Verbascoside targets endothelial HIF-1α/ Lysyl oxidase signaling to attenuate glomerular injury in diabetic nephropathy

Background: Diabetic nephropathy (DN) drives progressive renal fibrosis and functional decline, ultimately leading to end-stage renal disease. Pathological crosstalk between glomerular endothelial cells and mesangial cells is increasingly recognized as central to DN progression. However, whether endothelial-derived signaling specifically drives mesangial injury under diabetic conditions remains undefined.

Methods: We applied multi-omics profiling to identify pathogenic drivers. Target validation included qPCR and immunofluorescence co-localization in renal tissues. In vitro endothelial-mesangial crosstalk was modeled using conditioned media (CM) from mouse GECs applied to mesangial cells.
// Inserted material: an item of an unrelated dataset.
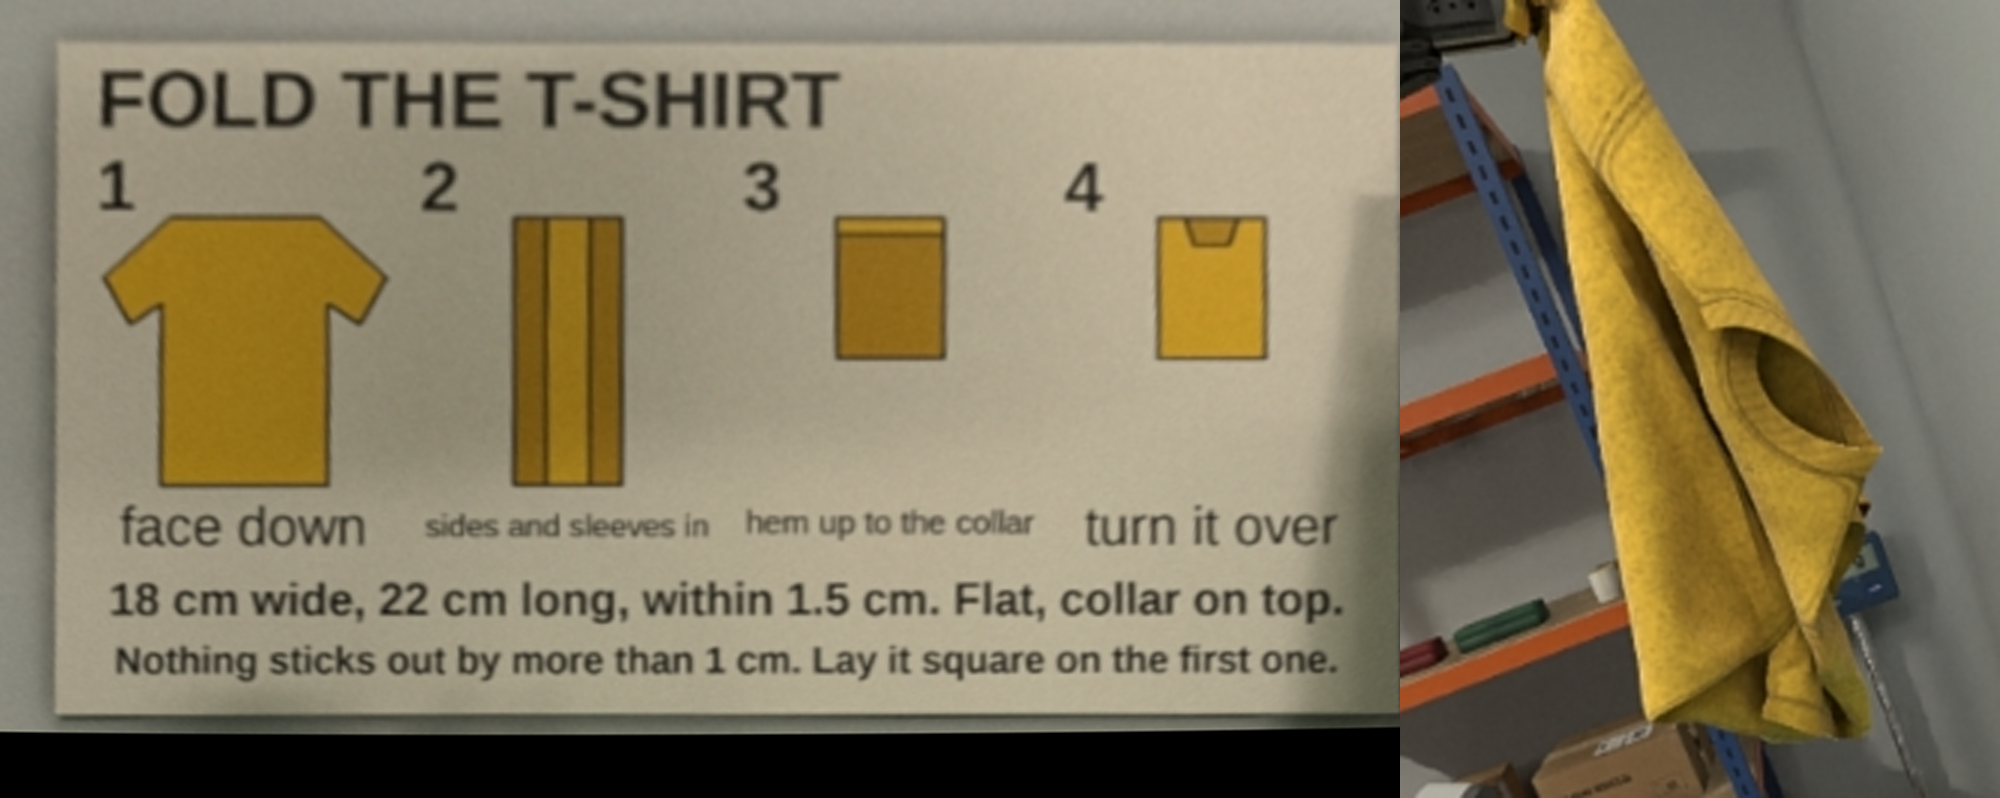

Verbascoside (VB) was screened via structure-based virtual docking against LOX/LOXL2 and binding affinity (KD) confirmed by biolayer interferometry (BLI). In vivo therapeutic efficacy of VB was assessed in db/db mice.

Results: LOX/LOXL2 was robustly upregulated in diabetic endothelia. Inhibiting endothelial-derived LOX/LOXL2 or HIF-1α in GECs attenuated HG-induced mesangial dysfunction by reducing proliferation/viability, oxidative stress, and fibrosis. Mechanistically, HIF-1α drove LOX/LOXL2 expression. VB was identified as a novel dual LOX/LOXL2 inhibitor. VB-CM mitigated mesangial injury in vitro. VB treatment improved renal function, reduced oxidative damage, and ameliorated fibrosis.

Conclusion: Endothelial HIF-1α/LOX signaling drives mesangial oxidative stress and fibrosis in DN. Verbascoside, a dual LOX/LOXL2 inhibitor, represents a promising therapeutic agent targeting this pathogenic axis.

Diabetic nephropathy; HIF-1α signaling; endothelial dysfunction; intercellular communication; lysyl oxidase; mesangial proliferation; natural medicines; oxidative stress.